Chris Low’s forecast Number as reported*
ISM manufacturing index 49.5% 47.8%
Nonfarm payrolls 150,000 136,000
Trade deficit -$55.0 billion -$54.9 billion
Retail sales 0.1% -0.3%
Industrial production -0.4% -0.4%
Consumer price index 0.1% 0.0%
Housing starts 1.320 million 1.256 million
Durable goods orders -0.5% -1.1%
Consumer confidence index No forecast 125.9
New home sales 700,000 701,000
GDP 1.5% 1.9%
*Subject to revision

In the October contest, Low had the most accurate forecasts among 44 forecasting teams on two of the 11 indicators we track in the contest: Industrial production and new home sales.
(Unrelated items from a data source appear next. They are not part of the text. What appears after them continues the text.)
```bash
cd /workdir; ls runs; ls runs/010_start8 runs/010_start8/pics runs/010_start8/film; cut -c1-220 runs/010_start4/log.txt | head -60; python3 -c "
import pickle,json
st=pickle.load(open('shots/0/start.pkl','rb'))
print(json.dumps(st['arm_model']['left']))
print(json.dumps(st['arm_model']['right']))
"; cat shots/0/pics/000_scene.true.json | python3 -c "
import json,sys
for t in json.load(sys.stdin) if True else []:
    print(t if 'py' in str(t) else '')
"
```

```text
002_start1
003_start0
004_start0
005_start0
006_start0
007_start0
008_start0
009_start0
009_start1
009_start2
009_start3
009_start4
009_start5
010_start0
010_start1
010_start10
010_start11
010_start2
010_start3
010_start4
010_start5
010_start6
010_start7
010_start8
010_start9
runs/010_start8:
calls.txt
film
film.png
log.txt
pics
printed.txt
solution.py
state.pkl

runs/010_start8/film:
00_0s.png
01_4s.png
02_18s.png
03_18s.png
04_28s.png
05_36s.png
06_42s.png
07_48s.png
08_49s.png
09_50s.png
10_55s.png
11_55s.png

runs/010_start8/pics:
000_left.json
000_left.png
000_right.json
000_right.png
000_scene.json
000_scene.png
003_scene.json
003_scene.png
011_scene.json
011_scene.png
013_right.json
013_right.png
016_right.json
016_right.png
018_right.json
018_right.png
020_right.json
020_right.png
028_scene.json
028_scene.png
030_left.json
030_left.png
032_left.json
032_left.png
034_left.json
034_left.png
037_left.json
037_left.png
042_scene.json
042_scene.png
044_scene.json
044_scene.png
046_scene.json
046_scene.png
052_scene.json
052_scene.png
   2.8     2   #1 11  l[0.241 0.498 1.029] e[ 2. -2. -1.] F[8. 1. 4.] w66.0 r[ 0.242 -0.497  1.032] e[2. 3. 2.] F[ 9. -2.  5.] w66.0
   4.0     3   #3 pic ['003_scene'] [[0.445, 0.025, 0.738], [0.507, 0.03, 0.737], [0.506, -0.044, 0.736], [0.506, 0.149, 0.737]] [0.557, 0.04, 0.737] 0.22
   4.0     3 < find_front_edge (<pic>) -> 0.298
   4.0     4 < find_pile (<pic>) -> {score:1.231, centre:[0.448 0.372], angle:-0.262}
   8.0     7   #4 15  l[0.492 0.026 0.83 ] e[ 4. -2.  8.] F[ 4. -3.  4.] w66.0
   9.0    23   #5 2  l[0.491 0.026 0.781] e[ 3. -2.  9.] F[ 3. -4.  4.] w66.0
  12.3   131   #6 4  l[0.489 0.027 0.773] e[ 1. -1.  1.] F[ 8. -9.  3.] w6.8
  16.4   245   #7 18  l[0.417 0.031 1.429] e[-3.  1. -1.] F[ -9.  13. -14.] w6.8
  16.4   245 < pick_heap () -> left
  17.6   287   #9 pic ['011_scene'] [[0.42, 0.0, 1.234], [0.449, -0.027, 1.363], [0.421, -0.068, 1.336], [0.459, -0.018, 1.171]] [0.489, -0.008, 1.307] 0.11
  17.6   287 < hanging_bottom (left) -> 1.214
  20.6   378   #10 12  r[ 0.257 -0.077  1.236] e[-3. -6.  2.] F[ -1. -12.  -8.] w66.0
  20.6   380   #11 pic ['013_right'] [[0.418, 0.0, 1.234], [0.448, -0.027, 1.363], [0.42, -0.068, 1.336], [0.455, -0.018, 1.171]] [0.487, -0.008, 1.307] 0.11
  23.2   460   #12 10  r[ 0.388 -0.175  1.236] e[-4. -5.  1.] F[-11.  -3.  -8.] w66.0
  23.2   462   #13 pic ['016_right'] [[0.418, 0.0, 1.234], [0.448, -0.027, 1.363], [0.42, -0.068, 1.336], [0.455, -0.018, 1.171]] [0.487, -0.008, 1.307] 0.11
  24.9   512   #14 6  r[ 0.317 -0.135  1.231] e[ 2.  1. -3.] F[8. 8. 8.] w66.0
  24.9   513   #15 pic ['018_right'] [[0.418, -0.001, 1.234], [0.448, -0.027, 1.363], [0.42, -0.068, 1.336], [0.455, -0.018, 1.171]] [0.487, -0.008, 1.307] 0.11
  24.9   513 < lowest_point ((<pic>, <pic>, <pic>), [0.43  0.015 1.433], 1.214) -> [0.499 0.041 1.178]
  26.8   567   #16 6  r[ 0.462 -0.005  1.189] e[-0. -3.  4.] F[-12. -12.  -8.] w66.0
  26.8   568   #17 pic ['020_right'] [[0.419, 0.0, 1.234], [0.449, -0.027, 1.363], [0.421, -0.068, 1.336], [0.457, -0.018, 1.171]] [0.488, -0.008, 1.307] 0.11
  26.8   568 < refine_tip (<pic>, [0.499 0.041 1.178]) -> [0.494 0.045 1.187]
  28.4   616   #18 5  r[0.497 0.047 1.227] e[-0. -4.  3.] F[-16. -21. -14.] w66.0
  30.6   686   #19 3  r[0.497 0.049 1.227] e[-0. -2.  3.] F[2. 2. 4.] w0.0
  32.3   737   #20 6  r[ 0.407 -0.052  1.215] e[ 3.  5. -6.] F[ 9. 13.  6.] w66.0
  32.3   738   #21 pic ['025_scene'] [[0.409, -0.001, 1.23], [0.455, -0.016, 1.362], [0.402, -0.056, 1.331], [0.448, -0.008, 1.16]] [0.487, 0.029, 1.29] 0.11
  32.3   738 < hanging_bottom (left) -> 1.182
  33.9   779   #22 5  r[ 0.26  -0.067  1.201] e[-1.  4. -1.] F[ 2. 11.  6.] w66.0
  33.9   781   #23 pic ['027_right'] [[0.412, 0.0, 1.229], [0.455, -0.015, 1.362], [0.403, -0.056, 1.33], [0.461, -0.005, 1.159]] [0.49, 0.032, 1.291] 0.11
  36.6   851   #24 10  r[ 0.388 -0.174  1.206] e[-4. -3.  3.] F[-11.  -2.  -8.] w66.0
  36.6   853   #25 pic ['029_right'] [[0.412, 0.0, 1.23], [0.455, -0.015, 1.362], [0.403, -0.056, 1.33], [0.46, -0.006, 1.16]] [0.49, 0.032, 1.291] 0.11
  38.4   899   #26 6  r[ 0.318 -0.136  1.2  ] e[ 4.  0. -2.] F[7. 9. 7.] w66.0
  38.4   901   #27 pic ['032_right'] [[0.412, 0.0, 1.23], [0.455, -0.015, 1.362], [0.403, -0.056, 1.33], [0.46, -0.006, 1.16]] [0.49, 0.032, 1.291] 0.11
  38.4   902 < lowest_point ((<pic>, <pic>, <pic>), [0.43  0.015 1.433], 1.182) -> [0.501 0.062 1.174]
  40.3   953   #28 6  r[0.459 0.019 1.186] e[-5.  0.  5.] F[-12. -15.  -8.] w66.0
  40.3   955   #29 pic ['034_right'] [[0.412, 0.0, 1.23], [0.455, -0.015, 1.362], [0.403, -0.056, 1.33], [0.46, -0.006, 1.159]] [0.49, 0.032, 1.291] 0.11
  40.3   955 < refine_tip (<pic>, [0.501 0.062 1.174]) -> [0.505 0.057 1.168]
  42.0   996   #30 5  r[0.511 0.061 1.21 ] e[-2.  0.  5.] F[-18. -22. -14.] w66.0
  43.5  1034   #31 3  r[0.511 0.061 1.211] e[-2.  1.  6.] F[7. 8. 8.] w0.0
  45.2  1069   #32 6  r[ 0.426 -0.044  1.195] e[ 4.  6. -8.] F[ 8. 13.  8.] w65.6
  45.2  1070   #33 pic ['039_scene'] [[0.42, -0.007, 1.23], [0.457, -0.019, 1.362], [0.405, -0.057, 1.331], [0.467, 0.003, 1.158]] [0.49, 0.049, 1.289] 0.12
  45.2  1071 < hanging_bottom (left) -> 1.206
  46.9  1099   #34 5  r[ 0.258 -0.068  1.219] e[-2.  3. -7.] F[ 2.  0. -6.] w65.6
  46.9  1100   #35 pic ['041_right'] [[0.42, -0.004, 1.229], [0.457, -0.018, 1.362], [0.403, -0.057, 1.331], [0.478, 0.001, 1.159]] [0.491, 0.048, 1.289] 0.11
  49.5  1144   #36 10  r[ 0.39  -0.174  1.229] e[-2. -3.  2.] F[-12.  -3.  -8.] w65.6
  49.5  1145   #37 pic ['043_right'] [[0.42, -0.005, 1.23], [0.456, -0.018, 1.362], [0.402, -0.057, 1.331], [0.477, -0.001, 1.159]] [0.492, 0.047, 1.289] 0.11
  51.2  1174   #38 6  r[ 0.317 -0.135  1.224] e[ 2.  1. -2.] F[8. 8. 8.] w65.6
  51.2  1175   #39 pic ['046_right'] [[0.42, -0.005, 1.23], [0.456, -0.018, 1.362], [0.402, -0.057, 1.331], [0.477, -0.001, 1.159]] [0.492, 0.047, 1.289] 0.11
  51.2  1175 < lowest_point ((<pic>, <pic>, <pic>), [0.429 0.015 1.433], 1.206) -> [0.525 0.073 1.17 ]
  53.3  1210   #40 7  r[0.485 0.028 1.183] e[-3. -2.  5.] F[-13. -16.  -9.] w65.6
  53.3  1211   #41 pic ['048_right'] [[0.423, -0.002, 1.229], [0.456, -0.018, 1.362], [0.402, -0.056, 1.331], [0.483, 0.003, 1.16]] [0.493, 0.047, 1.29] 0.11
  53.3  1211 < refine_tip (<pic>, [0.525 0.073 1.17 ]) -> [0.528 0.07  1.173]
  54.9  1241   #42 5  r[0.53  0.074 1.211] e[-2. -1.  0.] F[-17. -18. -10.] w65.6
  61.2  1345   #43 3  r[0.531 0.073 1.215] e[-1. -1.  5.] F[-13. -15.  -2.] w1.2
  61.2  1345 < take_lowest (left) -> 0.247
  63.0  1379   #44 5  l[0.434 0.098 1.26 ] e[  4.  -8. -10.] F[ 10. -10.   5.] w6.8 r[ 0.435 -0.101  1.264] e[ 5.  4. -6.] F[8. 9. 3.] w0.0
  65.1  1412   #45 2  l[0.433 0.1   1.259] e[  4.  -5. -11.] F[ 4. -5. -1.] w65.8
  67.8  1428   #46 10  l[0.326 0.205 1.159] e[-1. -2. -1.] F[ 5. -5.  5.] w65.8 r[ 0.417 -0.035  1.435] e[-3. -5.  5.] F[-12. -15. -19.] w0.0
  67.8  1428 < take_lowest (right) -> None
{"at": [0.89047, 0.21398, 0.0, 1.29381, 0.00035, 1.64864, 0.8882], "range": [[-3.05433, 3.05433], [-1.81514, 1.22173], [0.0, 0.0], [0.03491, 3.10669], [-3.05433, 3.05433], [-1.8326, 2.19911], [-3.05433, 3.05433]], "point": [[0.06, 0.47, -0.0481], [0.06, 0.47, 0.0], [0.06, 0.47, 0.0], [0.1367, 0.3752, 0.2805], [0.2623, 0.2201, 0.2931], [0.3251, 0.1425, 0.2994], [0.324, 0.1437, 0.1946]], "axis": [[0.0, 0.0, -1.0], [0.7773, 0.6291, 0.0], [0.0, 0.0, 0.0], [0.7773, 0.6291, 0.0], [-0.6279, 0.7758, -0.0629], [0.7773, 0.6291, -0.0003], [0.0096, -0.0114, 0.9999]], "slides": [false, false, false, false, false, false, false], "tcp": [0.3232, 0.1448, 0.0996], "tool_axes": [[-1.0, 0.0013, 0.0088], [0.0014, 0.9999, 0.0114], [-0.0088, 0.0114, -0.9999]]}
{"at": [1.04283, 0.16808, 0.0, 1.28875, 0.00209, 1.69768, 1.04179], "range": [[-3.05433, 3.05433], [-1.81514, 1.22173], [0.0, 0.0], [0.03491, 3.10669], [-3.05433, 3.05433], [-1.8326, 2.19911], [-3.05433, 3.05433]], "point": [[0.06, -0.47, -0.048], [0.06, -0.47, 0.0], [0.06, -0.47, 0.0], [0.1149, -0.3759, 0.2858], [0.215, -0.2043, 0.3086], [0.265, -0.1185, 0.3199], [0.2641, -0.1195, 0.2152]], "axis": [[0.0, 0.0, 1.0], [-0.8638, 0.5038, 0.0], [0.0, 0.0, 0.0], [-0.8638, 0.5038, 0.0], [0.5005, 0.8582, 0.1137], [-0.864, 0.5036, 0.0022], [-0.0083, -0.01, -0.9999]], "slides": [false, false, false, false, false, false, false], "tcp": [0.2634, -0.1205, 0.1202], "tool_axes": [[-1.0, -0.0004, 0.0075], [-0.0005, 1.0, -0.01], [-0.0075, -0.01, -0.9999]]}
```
His forecasts on three others — the ISM index, the trade deficit and retail sales — were among the 10 most accurate.

The runners-up in the October contest were Robert Brusca of Fact and Opinion Economics, Jim O’Sullivan of High Frequency Economics, Seth Carpenter’s team at UBS, and emeritus business professor Peter Morici of the University of Maryland (and a regular columnist for MarketWatch).

The MarketWatch median consensus published in our Economic Calendar includes the predictions of the 15 forecasters who have earned the most points in our contest over the past 12 months, plus the forecast of the most recent winner of the monthly contest.

The economists in our consensus forecast are: Ryan Sweet of Moody’s Analytics, Christophe Barraud of Market Securities, Jim O’Sullivan of High Frequency Economics, Ian Shepherdson of Pantheon Macro, Seth Carpenter’s team at UBS, Richard Moody of Regions Financial, Michelle Girard’s team at NatWest Markets, Lou Crandall of Wrightson ICAP, Andrew Hollenhorst of Citigroup, Michael Feroli of JPMorgan Chase, Stephen Stanley of Amherst Pierpont Securities, Lewis Alexander’s team at Nomura Securities. Paul Ashworth’s team at Capital Economics, Stephen Gallagher at Société Générale, Michelle Meyer’s team at Bank of America Merrill Lynch, and Chris Low of FHN Financial.